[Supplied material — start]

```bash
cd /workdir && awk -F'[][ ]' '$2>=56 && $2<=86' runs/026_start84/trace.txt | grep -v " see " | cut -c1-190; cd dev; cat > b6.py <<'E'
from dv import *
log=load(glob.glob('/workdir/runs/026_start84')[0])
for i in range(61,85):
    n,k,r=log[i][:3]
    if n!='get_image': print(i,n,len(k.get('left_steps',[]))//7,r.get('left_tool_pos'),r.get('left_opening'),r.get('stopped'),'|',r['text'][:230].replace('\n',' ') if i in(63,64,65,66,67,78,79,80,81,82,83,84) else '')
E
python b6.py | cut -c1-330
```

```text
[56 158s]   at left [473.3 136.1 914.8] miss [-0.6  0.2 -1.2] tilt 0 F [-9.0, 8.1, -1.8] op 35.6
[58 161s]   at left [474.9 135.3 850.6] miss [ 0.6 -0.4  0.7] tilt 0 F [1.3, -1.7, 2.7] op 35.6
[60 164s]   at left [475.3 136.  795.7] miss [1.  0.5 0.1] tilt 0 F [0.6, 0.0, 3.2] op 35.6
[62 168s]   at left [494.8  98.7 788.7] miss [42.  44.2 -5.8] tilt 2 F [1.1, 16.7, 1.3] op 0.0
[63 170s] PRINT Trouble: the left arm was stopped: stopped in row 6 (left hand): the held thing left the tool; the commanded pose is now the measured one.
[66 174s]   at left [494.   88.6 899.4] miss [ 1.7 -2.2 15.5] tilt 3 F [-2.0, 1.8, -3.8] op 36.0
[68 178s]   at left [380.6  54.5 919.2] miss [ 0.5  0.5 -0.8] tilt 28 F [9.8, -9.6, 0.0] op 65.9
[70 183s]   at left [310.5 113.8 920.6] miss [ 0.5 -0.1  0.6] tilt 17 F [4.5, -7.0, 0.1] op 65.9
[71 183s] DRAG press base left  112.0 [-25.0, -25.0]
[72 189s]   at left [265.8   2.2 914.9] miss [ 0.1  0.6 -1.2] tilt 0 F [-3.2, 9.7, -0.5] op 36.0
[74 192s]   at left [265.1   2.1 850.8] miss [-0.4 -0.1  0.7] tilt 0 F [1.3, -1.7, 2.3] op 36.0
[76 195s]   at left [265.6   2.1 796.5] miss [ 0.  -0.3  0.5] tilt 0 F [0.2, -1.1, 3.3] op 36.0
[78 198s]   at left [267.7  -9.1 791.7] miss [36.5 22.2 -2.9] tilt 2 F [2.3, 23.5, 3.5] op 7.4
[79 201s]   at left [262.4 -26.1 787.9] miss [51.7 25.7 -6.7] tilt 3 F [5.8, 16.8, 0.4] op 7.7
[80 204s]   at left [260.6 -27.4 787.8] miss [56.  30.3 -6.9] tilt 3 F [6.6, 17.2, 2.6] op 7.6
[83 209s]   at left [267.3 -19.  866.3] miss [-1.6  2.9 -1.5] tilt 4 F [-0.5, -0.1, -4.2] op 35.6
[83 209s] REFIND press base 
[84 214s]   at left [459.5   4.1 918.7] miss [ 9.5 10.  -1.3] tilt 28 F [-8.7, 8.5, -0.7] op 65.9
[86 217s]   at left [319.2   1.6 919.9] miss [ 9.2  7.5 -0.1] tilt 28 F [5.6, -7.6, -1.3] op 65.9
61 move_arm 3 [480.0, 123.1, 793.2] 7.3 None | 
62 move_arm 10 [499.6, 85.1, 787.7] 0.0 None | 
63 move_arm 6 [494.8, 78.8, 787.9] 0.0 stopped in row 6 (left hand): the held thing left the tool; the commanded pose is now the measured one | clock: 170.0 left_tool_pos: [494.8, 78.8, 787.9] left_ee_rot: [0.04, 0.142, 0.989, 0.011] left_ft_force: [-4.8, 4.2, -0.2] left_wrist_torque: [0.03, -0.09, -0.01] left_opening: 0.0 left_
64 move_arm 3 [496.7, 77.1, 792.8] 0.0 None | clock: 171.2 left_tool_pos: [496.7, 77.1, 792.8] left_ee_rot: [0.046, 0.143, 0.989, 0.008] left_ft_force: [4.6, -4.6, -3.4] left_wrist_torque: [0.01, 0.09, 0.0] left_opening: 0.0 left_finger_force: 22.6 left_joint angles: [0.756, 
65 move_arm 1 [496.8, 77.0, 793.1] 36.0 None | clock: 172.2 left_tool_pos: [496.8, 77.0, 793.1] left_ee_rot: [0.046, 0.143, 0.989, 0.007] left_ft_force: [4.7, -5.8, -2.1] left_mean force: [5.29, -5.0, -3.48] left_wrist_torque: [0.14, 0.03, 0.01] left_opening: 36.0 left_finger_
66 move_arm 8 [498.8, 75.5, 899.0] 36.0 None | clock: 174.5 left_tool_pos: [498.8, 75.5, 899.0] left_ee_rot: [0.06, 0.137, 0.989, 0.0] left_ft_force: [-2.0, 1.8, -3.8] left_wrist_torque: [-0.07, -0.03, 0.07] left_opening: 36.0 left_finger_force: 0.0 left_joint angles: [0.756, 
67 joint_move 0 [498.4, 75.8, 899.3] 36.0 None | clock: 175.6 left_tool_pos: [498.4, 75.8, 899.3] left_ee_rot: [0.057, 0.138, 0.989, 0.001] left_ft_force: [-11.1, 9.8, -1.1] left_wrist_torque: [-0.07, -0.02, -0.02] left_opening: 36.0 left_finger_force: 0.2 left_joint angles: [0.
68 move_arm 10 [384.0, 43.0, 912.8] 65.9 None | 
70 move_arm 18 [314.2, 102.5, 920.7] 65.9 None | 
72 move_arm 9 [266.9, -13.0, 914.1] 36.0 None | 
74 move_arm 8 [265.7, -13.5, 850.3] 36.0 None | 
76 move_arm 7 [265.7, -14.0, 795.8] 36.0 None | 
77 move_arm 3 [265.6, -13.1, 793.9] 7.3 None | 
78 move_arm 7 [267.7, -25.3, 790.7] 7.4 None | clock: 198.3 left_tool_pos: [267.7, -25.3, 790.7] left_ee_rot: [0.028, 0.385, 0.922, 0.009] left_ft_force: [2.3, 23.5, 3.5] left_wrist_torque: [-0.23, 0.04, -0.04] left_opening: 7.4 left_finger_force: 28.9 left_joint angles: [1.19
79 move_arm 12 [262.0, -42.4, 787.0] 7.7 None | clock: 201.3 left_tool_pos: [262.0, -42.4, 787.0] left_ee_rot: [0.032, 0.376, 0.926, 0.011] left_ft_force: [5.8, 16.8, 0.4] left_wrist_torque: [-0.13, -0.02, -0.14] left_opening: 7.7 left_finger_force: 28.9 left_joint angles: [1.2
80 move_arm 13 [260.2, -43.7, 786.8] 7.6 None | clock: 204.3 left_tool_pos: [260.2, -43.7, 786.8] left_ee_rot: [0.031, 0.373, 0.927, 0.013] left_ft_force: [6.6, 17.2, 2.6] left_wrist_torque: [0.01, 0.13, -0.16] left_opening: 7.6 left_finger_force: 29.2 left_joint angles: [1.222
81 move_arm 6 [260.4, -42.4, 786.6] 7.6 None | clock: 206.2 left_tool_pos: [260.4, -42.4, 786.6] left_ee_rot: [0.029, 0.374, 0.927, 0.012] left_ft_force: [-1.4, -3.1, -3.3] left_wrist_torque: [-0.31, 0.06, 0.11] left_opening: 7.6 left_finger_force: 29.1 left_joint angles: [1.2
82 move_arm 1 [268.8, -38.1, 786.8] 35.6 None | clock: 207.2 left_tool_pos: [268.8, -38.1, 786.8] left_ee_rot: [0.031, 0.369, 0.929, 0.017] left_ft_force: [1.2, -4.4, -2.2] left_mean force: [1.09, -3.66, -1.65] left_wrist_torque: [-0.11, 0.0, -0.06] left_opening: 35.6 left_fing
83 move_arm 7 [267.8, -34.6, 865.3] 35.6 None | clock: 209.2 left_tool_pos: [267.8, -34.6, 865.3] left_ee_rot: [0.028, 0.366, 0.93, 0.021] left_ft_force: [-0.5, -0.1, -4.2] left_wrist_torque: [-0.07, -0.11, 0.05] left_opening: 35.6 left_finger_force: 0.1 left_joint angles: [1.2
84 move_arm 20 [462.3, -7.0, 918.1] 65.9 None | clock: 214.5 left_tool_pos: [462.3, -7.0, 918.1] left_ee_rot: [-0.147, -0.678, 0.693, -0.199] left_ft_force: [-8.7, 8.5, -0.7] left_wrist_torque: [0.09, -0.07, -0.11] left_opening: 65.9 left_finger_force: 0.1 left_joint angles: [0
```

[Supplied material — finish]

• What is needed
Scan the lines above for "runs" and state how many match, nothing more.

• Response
2